An Extended HLLD Riemann Solver for the Numerical Simulation of Magneto-Hydrodynamics

Abstract

By revisiting the derivation of multi-state HLL approximate Riemann solver for the ideal magneto-hydrodynamics, an extended HLLD Riemann solver is constructed based on the assumption that the normal velocity is constant over the Riemann fan, which is bounded by two fast waves, and separated by two compound waves and a middle contact wave. Compared with the HLLD solver, the slow waves are allowed to persist inside the Riemann fan, so that the two Alfvén waves are replaced by the two compound waves that are the merging product of the Alfvén and slow waves.

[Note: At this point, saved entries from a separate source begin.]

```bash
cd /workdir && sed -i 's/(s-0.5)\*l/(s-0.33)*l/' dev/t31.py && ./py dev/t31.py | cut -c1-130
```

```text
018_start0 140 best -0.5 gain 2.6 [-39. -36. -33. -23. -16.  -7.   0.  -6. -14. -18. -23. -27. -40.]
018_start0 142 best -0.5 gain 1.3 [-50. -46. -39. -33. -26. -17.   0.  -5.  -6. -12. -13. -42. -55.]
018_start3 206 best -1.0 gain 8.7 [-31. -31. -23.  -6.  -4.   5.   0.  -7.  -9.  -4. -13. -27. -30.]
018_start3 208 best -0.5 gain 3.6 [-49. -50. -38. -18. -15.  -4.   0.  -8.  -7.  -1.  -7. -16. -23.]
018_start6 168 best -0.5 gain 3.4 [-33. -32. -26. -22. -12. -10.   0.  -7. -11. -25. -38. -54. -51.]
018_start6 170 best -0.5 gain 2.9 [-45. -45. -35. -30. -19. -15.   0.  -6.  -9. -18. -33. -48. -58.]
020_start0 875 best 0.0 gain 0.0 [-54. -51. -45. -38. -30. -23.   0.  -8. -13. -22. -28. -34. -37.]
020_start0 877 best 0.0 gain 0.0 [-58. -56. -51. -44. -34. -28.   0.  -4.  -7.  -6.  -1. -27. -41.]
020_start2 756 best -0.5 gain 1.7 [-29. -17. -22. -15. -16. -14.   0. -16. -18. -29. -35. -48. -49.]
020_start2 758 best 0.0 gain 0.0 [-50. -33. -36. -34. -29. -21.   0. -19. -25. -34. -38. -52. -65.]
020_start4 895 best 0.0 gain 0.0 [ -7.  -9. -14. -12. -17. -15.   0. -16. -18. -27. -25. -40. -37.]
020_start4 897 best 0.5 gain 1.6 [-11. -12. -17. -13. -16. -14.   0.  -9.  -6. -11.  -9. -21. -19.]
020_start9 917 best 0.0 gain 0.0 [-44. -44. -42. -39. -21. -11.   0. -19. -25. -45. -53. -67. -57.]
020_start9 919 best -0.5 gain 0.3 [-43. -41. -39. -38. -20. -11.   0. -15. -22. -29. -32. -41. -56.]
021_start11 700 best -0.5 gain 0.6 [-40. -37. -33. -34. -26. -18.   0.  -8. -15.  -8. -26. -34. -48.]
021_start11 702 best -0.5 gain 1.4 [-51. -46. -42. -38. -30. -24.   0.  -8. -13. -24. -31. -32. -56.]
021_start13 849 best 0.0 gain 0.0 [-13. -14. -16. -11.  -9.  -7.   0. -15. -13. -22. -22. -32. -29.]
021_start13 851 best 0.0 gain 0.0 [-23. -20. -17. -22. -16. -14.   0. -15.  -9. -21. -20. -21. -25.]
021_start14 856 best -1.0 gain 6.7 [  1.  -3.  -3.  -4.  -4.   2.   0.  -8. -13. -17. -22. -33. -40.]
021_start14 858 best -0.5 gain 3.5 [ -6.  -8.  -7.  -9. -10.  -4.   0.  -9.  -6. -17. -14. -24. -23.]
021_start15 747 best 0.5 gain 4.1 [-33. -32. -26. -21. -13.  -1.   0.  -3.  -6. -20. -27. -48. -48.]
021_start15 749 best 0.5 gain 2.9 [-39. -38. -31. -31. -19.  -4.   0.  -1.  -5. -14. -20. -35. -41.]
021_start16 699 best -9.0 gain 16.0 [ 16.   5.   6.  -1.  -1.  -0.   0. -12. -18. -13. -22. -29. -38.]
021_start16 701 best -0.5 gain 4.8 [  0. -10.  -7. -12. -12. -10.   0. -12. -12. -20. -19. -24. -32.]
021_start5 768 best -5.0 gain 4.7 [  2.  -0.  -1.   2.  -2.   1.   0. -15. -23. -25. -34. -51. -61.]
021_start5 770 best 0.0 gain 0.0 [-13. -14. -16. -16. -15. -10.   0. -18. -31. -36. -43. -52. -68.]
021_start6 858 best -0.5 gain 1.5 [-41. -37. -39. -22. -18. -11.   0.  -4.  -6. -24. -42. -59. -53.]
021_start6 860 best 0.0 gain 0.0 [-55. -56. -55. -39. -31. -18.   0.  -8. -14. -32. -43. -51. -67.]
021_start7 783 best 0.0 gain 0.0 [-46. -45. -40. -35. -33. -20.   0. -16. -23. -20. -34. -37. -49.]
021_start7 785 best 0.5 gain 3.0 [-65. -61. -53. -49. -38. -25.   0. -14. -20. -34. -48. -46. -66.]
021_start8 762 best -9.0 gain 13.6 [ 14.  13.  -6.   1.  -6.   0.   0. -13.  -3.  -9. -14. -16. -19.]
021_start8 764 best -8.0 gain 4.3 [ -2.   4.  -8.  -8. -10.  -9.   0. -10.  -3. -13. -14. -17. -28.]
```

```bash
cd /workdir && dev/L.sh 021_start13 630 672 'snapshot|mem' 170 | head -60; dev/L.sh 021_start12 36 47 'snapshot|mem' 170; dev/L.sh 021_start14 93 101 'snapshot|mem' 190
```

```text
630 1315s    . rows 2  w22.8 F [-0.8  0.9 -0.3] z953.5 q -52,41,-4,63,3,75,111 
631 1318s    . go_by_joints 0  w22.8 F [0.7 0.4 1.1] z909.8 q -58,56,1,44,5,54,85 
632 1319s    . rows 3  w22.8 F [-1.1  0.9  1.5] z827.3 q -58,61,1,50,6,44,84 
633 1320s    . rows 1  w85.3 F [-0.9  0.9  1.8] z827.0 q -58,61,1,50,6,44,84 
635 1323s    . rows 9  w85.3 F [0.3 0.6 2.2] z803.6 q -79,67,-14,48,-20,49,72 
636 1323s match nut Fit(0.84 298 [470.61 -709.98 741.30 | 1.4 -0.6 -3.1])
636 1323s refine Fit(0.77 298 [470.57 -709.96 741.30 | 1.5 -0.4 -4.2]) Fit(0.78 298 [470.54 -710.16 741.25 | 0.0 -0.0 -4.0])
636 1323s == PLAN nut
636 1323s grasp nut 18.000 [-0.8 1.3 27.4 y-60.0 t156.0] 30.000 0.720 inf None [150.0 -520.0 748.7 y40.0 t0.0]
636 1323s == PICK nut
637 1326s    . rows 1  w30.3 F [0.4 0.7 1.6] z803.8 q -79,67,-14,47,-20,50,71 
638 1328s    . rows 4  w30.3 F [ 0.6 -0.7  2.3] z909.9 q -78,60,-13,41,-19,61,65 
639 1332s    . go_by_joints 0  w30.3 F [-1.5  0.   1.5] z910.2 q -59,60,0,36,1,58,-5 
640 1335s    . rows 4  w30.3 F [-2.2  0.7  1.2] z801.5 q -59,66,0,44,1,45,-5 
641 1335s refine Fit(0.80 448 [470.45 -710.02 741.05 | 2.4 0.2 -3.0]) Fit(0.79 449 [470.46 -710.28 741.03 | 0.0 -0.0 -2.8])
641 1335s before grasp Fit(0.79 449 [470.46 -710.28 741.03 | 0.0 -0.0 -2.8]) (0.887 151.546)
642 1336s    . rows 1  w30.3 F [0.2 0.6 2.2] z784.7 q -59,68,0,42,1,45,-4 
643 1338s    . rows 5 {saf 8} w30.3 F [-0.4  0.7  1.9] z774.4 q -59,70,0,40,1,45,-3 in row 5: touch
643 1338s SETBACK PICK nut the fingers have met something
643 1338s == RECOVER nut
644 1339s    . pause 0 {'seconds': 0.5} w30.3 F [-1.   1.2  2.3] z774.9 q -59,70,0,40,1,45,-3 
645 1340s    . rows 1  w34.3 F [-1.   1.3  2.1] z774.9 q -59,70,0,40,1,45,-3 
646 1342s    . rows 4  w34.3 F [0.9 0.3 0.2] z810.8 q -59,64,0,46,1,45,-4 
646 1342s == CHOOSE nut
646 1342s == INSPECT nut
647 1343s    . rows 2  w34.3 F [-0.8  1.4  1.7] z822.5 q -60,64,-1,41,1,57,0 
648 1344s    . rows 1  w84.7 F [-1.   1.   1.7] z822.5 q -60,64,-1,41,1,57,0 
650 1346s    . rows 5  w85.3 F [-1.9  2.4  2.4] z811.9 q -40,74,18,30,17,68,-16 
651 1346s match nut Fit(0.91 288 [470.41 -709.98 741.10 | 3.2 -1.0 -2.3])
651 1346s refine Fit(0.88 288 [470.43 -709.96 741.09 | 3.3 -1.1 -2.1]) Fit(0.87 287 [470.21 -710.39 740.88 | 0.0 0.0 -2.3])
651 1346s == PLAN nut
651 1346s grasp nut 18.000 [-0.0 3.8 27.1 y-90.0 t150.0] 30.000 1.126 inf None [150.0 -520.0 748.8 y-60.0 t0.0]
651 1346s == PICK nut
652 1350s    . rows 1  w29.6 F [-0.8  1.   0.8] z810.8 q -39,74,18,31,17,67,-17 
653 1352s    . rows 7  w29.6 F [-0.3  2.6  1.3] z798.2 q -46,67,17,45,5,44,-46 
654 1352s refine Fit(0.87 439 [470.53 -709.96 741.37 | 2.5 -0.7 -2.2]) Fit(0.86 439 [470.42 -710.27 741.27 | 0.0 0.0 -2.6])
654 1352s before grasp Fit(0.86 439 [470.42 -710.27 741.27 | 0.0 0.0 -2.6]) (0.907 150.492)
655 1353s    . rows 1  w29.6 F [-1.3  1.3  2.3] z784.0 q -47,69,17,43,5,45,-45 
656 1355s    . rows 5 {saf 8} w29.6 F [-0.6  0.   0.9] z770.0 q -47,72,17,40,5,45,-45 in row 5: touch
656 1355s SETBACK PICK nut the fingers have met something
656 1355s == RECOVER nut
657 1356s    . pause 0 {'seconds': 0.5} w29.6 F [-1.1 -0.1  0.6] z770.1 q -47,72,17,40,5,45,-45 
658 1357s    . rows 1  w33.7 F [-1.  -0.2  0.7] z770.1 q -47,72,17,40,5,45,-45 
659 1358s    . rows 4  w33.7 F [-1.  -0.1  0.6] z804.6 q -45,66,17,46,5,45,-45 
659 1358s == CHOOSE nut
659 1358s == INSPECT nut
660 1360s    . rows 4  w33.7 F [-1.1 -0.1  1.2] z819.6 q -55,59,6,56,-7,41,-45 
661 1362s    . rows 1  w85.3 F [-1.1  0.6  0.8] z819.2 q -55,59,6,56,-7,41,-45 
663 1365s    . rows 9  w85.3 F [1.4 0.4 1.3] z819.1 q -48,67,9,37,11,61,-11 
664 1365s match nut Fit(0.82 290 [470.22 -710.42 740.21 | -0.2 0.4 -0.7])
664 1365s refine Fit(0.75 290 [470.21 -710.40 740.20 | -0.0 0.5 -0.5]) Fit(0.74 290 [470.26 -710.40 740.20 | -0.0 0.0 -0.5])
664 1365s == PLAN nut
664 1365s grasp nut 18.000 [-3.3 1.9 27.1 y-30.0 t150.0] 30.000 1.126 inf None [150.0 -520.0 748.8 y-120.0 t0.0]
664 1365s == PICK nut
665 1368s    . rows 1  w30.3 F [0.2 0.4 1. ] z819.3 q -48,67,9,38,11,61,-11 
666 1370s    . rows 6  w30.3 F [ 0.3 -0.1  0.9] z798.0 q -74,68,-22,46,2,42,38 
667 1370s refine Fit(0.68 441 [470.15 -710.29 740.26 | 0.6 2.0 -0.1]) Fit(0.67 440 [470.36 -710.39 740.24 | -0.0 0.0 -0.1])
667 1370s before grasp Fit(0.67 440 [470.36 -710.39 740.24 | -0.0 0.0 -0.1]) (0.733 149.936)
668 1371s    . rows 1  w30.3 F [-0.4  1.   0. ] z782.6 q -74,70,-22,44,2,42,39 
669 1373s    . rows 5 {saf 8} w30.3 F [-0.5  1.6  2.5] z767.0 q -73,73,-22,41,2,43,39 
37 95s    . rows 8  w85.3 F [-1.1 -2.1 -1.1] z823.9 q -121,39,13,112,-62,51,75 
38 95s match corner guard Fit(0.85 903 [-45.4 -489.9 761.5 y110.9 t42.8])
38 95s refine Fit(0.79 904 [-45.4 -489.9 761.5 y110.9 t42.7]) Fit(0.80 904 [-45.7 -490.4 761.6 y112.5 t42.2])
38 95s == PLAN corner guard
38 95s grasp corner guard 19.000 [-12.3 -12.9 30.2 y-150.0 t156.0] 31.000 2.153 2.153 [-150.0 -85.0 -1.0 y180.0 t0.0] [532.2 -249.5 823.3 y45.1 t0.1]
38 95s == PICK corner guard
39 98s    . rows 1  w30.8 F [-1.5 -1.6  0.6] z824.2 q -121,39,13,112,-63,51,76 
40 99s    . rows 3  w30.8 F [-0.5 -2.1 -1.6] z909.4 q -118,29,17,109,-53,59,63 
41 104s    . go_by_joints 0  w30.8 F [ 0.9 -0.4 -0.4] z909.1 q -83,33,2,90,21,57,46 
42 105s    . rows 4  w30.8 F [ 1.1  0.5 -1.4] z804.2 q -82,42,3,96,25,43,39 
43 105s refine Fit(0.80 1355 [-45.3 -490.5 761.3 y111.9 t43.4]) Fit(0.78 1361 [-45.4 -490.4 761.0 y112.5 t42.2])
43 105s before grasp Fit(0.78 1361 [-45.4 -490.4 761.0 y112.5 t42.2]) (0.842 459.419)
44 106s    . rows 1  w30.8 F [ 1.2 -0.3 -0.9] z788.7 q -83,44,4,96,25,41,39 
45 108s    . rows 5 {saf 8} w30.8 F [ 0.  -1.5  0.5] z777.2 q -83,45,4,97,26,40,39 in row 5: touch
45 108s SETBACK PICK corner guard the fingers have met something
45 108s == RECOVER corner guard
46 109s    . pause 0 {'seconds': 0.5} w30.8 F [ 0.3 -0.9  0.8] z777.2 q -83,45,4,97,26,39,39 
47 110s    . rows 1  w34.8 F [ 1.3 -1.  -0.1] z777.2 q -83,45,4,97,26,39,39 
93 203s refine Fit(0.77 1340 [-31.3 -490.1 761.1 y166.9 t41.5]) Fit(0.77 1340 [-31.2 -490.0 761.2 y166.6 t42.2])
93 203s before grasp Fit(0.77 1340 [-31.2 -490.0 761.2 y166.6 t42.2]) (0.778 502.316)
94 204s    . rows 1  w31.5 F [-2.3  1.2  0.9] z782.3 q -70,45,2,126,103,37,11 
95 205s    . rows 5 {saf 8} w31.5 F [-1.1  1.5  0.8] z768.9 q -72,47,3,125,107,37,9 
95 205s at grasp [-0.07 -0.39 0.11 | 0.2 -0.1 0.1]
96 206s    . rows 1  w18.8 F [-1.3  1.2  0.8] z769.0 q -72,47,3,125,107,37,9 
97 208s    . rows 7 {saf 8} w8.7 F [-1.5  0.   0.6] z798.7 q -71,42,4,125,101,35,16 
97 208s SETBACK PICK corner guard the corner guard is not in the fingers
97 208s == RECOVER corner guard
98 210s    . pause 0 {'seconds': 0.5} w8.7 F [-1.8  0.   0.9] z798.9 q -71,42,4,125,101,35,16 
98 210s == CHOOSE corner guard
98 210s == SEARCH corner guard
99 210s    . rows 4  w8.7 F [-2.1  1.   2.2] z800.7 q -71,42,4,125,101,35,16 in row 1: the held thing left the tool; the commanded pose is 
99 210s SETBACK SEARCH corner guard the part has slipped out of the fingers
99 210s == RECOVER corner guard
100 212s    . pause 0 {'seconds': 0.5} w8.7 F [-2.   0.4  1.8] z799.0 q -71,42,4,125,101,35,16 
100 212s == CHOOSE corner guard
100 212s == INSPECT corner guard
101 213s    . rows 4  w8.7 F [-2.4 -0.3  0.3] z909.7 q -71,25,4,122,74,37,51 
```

Conseq uently, the corresponding wave speeds are chosen to be an interpolation between the Alfvén and slow waves for simplicity. The numerical tests showed that the extended HLLD solver (called HLLD-P) has better performance for the capture of slow waves than the HLLD solver, and exhibits overall better accuracy in some situations where the slow waves exist. However, the new solver does not capture the Alfvén wave as well as the HLLD solver once the estimated speeds of compound waves deviate from the Alfvén wave speeds. Overall, the HLLD-P solver is fully compatible with the HLLD solver as long as the compound waves degenerate to the Alfvén waves inside the Riemann fan. It is indicated that the HLLD-P solver can be used for the various applications of MHD simulation, especially for those cases where the slow waves are expected to be generated.